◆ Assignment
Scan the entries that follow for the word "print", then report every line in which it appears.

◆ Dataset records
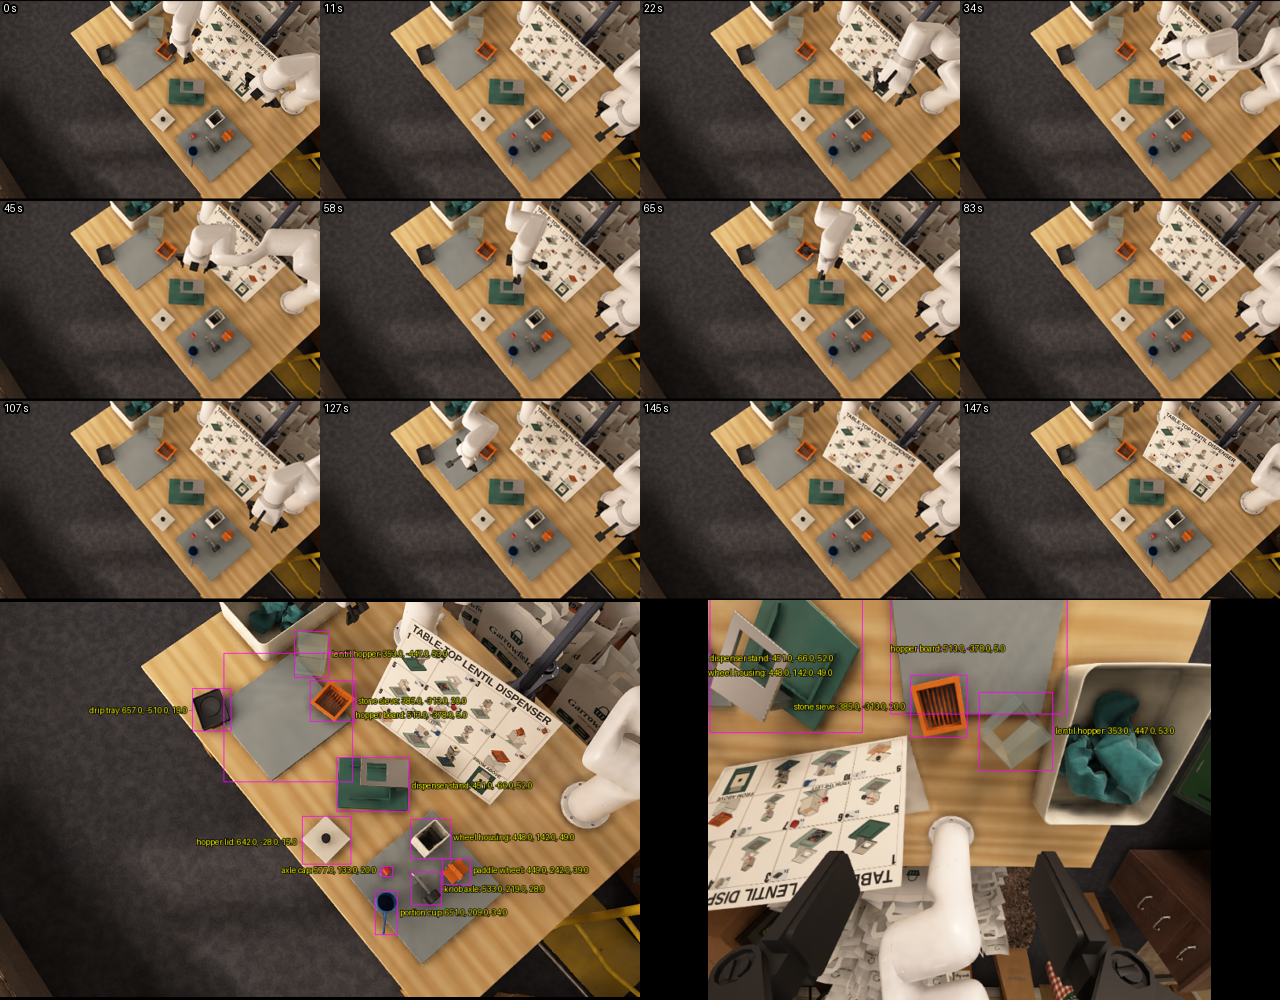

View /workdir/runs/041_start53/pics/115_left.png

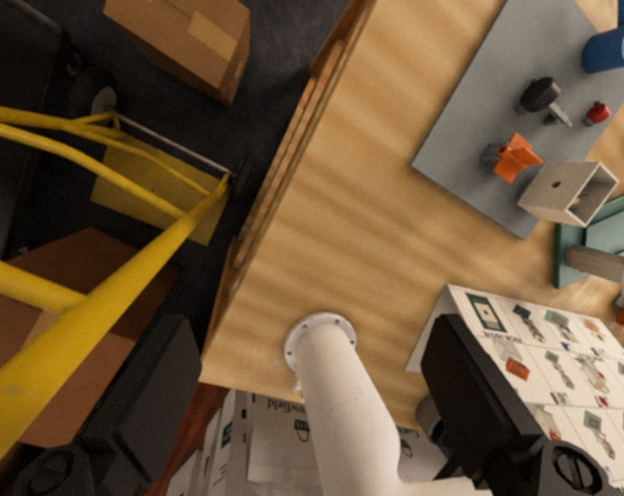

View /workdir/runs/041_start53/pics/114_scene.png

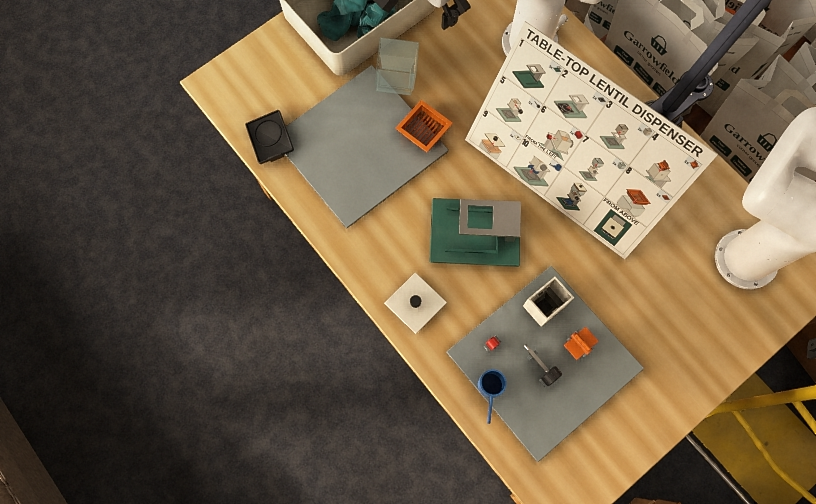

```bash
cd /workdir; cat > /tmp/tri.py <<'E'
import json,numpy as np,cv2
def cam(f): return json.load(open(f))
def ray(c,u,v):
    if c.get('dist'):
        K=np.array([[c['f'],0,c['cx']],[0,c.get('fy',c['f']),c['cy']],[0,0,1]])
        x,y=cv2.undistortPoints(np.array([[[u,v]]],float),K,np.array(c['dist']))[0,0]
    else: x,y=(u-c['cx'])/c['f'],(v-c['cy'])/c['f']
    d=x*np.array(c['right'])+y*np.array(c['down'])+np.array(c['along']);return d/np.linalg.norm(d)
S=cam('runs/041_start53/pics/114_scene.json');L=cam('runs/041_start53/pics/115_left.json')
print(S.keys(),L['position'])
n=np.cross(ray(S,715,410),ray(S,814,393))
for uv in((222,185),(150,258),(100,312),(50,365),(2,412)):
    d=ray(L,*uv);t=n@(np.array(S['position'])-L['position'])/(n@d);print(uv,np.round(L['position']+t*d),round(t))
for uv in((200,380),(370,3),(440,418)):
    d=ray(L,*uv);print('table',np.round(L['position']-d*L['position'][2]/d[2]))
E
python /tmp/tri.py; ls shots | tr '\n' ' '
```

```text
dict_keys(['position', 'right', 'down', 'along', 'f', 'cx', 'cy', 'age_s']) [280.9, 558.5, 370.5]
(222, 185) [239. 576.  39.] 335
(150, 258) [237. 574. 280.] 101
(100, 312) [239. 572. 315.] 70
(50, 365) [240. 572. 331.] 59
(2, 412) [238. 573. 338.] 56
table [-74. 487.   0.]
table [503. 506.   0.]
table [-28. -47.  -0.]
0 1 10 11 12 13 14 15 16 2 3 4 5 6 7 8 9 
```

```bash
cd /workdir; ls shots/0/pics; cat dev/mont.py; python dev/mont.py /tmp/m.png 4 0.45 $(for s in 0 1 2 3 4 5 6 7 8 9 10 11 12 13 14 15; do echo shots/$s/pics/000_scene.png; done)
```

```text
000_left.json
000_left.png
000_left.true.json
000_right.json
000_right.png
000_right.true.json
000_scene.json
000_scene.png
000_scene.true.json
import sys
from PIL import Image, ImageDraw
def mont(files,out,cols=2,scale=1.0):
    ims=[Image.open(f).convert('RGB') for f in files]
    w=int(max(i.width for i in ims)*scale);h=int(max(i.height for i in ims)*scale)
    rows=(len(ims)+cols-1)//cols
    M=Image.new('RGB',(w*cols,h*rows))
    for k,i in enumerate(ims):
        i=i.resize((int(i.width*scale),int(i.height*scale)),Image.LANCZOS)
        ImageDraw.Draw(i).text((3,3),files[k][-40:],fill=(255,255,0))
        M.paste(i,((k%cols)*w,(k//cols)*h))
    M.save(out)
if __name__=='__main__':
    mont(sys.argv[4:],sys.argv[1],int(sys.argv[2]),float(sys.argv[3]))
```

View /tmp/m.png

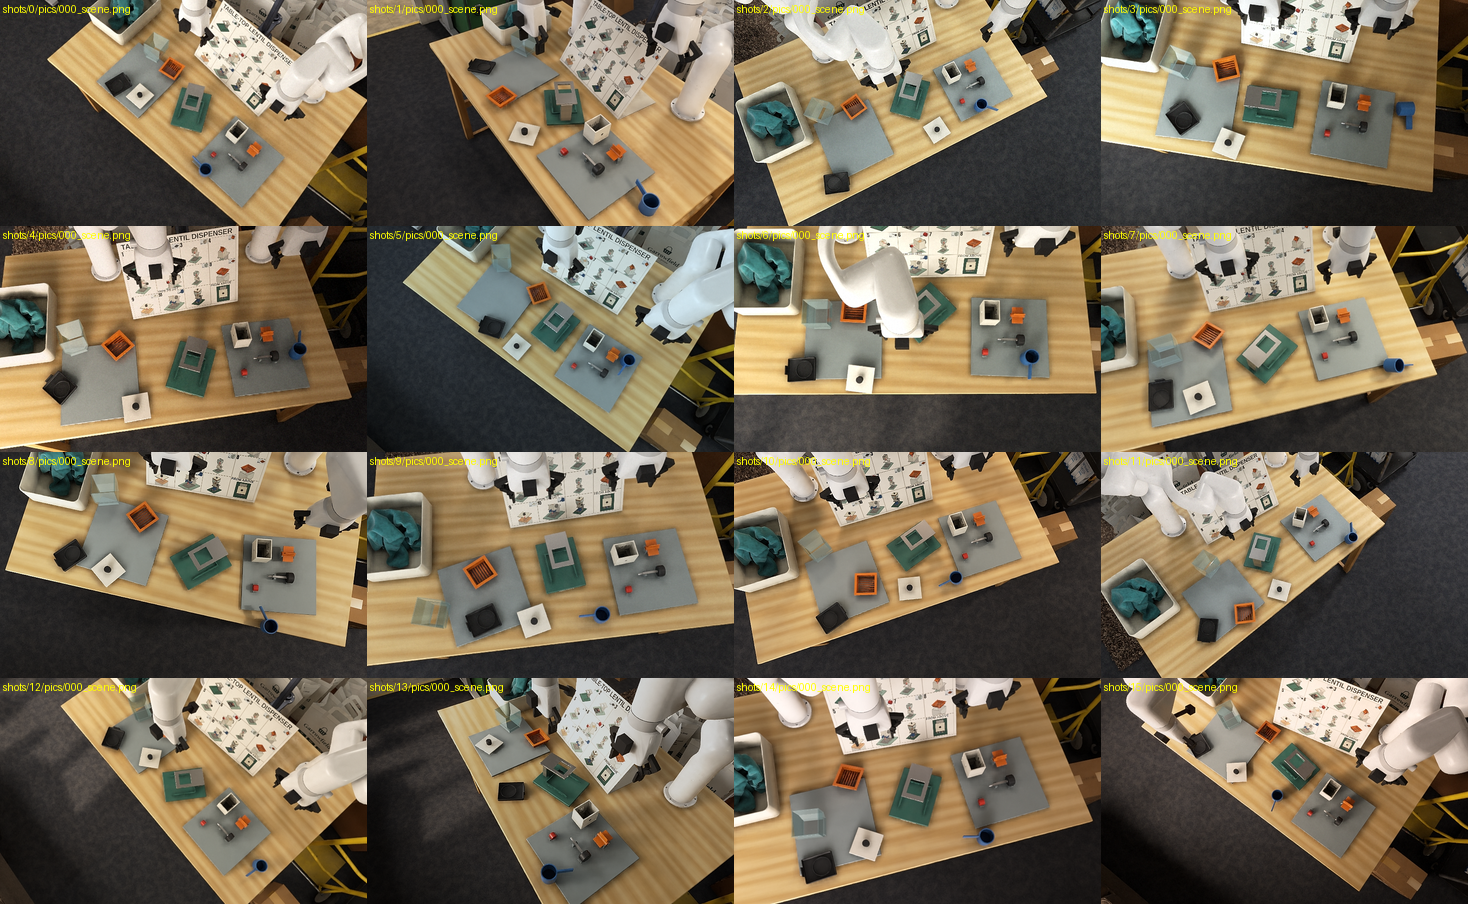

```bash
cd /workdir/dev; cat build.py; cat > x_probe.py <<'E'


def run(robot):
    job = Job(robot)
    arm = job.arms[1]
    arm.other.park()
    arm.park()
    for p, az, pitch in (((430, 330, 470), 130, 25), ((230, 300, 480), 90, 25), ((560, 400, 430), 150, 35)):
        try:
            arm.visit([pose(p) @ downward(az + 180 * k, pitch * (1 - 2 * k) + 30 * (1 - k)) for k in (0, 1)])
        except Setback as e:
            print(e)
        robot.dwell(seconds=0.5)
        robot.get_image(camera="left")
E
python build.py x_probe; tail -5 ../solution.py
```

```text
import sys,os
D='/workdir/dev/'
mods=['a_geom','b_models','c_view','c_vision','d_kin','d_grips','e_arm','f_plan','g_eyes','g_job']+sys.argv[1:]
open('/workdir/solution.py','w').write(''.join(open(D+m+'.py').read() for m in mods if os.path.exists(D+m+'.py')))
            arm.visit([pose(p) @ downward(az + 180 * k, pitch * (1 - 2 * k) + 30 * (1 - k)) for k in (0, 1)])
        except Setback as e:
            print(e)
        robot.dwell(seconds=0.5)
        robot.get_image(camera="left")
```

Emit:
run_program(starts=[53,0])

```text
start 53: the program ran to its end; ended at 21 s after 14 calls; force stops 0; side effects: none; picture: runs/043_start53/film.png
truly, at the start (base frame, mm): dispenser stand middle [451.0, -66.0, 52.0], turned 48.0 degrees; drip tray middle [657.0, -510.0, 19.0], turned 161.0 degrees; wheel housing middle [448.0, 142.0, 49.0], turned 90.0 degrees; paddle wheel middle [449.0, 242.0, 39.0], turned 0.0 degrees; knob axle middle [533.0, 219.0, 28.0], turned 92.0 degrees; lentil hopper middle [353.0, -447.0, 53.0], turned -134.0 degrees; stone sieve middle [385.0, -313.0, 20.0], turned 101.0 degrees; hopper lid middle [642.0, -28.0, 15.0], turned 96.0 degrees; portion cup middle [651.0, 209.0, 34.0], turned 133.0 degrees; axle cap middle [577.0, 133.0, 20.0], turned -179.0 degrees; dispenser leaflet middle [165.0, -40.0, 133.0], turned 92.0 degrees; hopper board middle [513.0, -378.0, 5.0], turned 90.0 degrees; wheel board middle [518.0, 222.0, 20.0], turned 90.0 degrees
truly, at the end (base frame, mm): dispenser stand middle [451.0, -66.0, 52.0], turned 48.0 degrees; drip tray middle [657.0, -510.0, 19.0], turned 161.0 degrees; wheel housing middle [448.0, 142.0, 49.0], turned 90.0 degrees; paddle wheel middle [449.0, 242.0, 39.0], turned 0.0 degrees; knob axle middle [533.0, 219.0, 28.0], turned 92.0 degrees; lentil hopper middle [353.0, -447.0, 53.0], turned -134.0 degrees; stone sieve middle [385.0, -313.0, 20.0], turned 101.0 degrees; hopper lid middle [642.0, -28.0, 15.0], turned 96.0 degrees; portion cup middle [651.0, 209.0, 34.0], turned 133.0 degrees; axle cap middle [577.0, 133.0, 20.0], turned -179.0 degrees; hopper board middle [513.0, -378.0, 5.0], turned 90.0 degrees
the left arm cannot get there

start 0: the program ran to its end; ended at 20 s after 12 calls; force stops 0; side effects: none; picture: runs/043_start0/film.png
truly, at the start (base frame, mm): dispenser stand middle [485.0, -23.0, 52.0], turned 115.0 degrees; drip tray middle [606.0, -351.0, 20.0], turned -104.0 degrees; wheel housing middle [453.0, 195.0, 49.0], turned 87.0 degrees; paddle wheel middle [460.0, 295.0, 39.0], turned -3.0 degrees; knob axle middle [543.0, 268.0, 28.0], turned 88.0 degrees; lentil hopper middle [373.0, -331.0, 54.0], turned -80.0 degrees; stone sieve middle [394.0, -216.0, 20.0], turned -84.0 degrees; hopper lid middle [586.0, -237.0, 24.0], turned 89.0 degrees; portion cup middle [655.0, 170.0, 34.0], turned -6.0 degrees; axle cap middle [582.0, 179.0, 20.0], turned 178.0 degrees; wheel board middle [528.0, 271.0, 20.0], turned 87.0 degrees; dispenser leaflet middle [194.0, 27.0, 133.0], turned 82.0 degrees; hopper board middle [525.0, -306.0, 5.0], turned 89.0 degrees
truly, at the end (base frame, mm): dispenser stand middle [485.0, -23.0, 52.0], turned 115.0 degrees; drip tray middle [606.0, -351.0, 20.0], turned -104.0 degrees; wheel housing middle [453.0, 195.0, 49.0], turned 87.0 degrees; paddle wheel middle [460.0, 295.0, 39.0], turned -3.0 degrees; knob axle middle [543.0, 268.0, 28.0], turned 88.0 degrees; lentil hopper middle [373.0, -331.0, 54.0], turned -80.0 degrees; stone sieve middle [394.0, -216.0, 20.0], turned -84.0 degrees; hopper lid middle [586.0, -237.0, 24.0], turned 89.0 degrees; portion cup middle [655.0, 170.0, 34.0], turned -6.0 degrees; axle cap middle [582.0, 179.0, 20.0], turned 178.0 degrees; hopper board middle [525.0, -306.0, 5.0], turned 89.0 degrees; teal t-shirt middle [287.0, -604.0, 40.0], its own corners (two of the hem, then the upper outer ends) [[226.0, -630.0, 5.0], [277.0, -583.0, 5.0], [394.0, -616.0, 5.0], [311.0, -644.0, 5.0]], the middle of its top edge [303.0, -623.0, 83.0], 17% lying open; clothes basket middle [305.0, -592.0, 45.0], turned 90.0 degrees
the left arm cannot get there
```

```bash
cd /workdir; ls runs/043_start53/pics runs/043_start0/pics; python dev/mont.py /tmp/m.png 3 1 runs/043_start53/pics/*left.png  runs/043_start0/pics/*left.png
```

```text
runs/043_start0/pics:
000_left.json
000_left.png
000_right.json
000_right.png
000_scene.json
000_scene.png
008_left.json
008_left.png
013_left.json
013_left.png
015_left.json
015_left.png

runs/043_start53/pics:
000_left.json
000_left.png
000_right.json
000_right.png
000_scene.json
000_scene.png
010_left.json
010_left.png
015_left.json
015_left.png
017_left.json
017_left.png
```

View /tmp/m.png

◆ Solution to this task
print(S.keys(),L['position'])
    d=ray(L,*uv);t=n@(np.array(S['position'])-L['position'])/(n@d);print(uv,np.round(L['position']+t*d),round(t))
    d=ray(L,*uv);print('table',np.round(L['position']-d*L['position'][2]/d[2]))
            print(e)
            print(e)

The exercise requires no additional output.